Dass der Osteraufstand einem Selbstmordkommando gleichkam, war selbst Patrick Pearse bewusst. Einige Zeit vorher sagte er seiner Mutter: „Der Tag wird kommen, an dem ich erschossen werde, und meine Kameraden mit mir“. Als seine Mutter nach ihrem anderen Sohn William, ebenfalls ein extremer Nationalist, fragte, soll Pearse geantwortet haben: „Willie? Erschossen, wie die anderen. Wir werden alle erschossen.“ James Connolly soll einst angemerkt haben: „Die Chancen gegen uns stehen 1 zu 1000.“

Der Plan, größtenteils von Plunkett ausgearbeitet (aber auch sehr ähnlich dem unabhängigen Plan von Connolly), war die Besetzung von Knotenpunkten und strategischen Gebäuden innerhalb Dublins, um die Stadt abzusperren und für den unvermeidbaren Gegenangriff der britischen Armee gerüstet zu sein. Dann, so hoffte man, sollte eines von drei Szenarien eintreten: Die irische Nation erhebt sich ebenfalls und unterstützt den Angriff; die Briten erkennen die Unmöglichkeit, Irland weiter zu regieren, und ziehen ab; oder – als letzte Hoffnung – würden die Deutschen den Rebellen doch noch irgendwie zu Hilfe kommen.

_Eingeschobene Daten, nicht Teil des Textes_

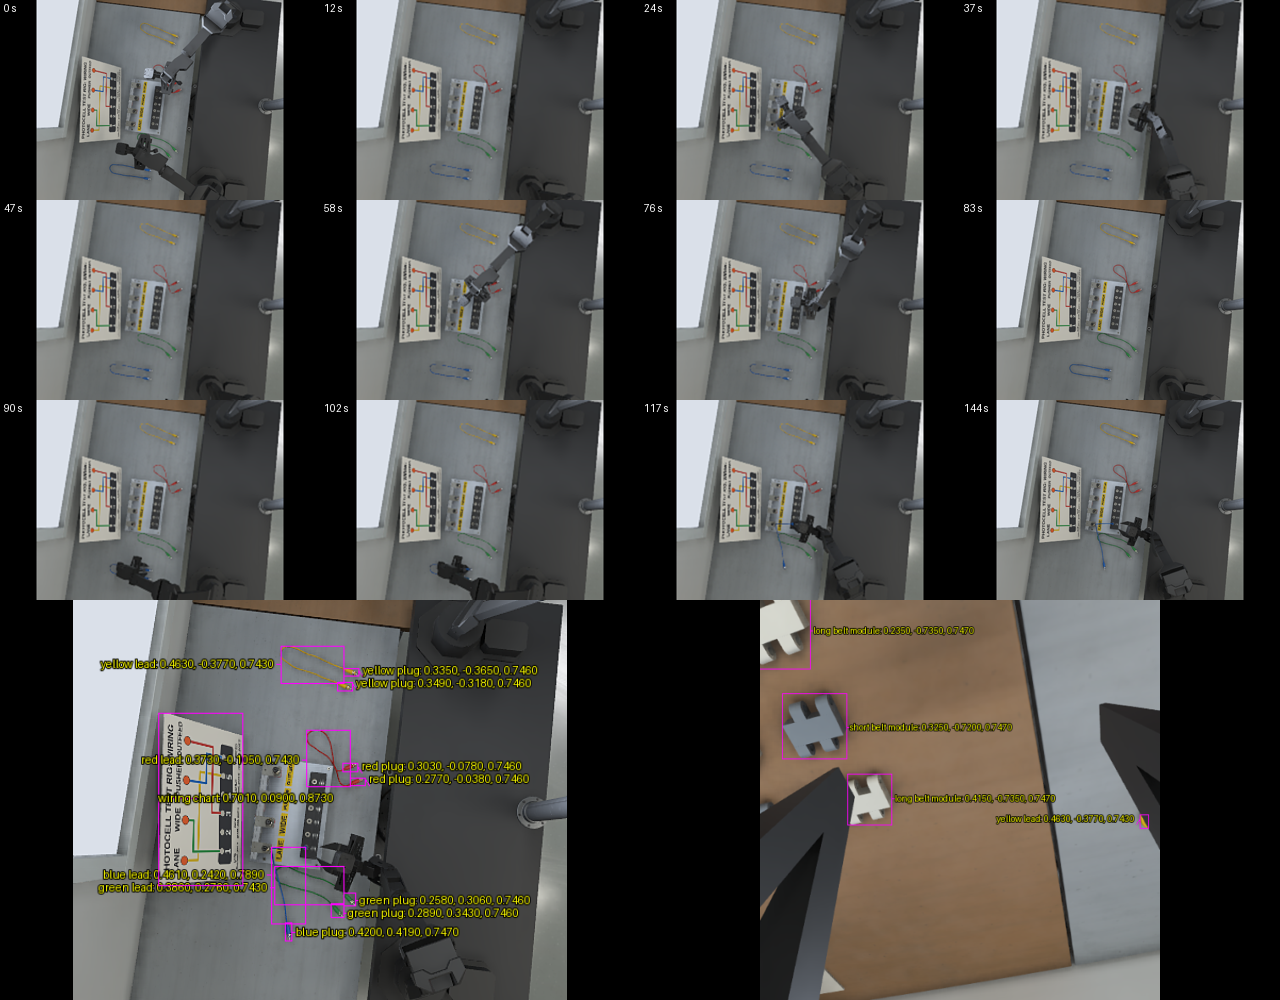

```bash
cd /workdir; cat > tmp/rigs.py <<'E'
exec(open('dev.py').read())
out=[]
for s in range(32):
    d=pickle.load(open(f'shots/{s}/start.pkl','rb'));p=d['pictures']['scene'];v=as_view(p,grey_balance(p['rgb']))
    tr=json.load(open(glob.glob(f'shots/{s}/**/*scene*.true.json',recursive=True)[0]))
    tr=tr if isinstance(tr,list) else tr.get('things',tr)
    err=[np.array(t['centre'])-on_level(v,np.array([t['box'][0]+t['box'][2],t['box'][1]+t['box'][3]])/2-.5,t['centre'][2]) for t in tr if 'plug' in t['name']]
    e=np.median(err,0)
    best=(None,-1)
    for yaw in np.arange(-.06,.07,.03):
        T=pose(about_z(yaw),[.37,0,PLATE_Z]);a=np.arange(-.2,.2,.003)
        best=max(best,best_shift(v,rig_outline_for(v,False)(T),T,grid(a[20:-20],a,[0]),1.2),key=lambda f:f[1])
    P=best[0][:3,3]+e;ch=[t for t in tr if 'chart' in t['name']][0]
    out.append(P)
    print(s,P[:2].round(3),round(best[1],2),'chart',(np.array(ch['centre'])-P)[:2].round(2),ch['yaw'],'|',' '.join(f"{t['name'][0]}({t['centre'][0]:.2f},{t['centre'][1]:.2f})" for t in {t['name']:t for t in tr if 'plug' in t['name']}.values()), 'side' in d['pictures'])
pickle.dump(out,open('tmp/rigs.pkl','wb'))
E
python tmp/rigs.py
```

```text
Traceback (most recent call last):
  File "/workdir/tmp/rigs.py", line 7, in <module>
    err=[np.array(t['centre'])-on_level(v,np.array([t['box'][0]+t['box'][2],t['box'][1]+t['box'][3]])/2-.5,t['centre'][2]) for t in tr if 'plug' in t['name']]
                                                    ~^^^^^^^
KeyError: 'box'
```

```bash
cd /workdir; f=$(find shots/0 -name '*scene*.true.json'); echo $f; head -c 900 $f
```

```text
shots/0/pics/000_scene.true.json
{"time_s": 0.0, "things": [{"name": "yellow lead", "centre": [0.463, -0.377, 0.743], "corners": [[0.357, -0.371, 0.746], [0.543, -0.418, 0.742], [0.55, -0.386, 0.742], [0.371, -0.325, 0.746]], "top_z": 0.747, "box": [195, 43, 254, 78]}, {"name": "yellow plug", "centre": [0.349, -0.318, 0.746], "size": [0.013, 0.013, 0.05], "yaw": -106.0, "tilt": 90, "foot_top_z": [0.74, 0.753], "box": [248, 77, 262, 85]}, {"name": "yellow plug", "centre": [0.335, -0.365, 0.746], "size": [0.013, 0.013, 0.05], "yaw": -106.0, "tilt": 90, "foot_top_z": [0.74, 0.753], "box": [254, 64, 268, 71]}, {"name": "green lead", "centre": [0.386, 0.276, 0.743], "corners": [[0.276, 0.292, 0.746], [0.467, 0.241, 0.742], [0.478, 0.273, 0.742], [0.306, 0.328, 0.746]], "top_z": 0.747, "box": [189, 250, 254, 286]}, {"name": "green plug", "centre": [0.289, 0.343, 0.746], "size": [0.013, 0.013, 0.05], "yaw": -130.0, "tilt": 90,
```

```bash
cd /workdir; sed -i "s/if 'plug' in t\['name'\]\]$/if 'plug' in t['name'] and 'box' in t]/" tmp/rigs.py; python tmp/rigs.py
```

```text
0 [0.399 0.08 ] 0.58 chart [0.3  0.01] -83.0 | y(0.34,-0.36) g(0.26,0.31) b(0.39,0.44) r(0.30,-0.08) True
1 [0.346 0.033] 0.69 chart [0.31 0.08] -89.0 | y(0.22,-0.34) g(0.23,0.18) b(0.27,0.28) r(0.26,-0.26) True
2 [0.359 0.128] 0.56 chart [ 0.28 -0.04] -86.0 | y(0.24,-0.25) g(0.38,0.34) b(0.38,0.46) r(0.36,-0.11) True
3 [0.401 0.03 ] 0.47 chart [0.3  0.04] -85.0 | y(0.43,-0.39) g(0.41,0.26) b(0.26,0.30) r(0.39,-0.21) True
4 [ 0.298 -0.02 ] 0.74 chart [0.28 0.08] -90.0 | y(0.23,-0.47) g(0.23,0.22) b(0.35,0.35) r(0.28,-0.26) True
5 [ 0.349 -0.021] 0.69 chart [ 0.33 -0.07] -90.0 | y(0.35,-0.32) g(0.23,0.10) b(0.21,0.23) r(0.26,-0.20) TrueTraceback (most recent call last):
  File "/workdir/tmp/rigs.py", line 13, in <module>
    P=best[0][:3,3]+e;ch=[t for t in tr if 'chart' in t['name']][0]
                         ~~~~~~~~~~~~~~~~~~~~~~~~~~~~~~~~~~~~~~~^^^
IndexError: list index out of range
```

Start der Operation war 12 Uhr mittags, und da es ein Feiertag war, waren größere Menschenmengen auf den Straßen, die die kleineren Gruppen der Volunteers und der Irish Citizen Army bewaffnet zu ihren Einsatzorten marschieren sahen.

Es folgte die Verlesung der Oster-Proklamation außerhalb des Hauptpostamtes in Dublin in der Sackville Street (heute: O’Connell Street), Dublins Hauptstraße und die weltweit breiteste georgianische Allee. Dies markierte den eigentlichen Beginn des Aufstands. Nach der Verlesung, die von vorbeigehenden Menschen mit Staunen und auch etwas Hohn bedacht wurde, begaben sich Pearse und weitere Anführer in das Hauptpostamt, brachten es in ihre Gewalt und richteten dort ihr Hauptquartier ein.